The retry logic is embedded within the Supply Chain Orchestration (SCO) and Order Management Orchestrationengines. Instead of data simply getting "stuck" in a staging table (a common problem in EBS), the orchestration engine manages the state of the transaction. If a service fails, the orchestration process can trigger retries to move the transaction to the next fulfillment orchestration state.

3. Reducing Manual Intervention

In EBS, interface failures often required technical teams to manually fix data in staging tables and re-run batch jobs.

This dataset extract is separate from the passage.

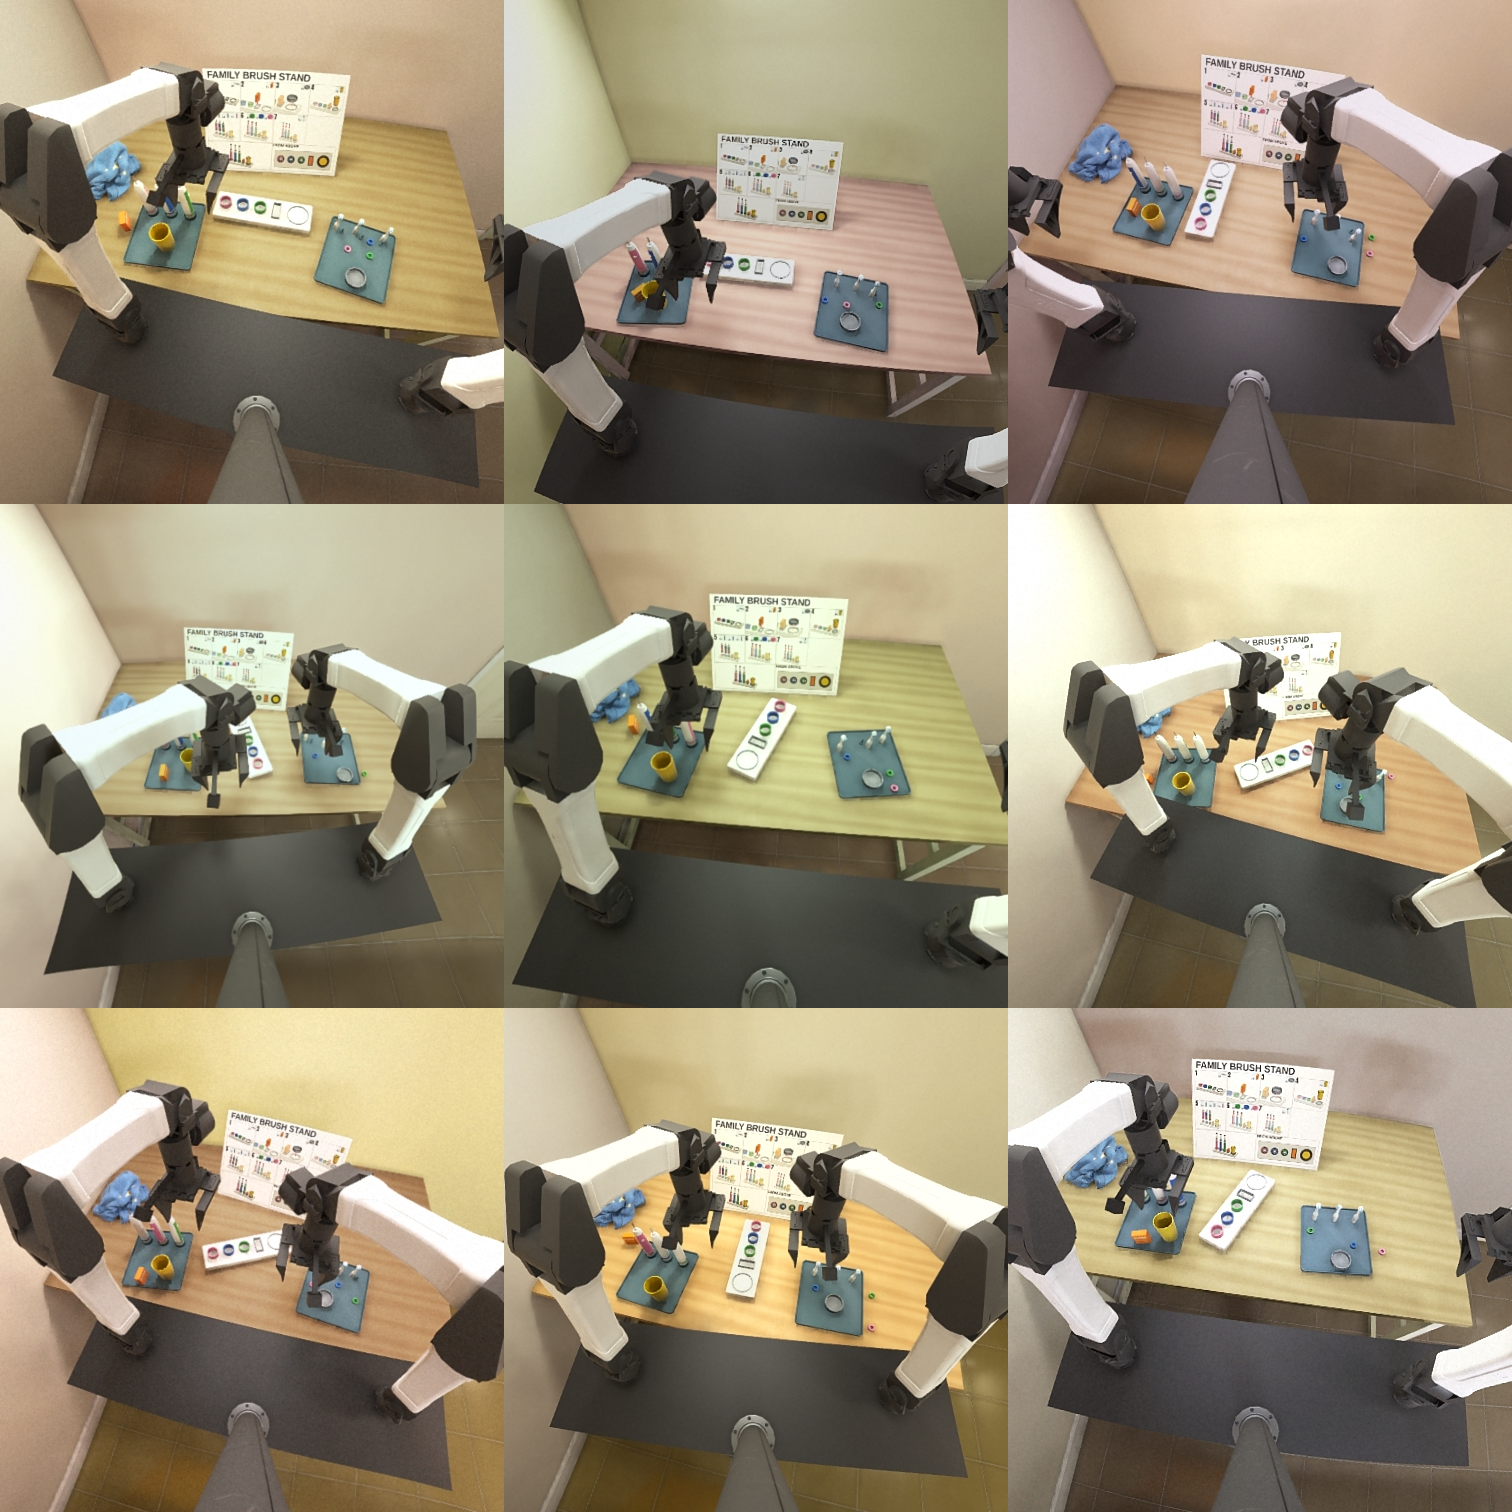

Fusion’s automatic retries aim to eliminate this "manual intervention" by allowing the system to recover from minor errors independently.

4. Monitoring the Process

While the retries happen automatically in the background, their progress and eventual success or failure are monitored through specific work areas rather than just database tables:

  • Supply Chain Orchestration Work Area: Provides visibility into the status of supply requests and their orchestration states.

  • Scheduled Processes (ESS): Shows the status of the underlying background jobs, such as Process Inventory Transactions or the Cost Accounting Processor.

  • Order Management Fulfillment Lines: Allows users to see if an order line is progressing or if it has encountered an error that requires attention after the retry attempts are exhausted.

By shifting to this automated model, Fusion provides better scalability and higher reliability compared to the batch-dependent architecture of EBS.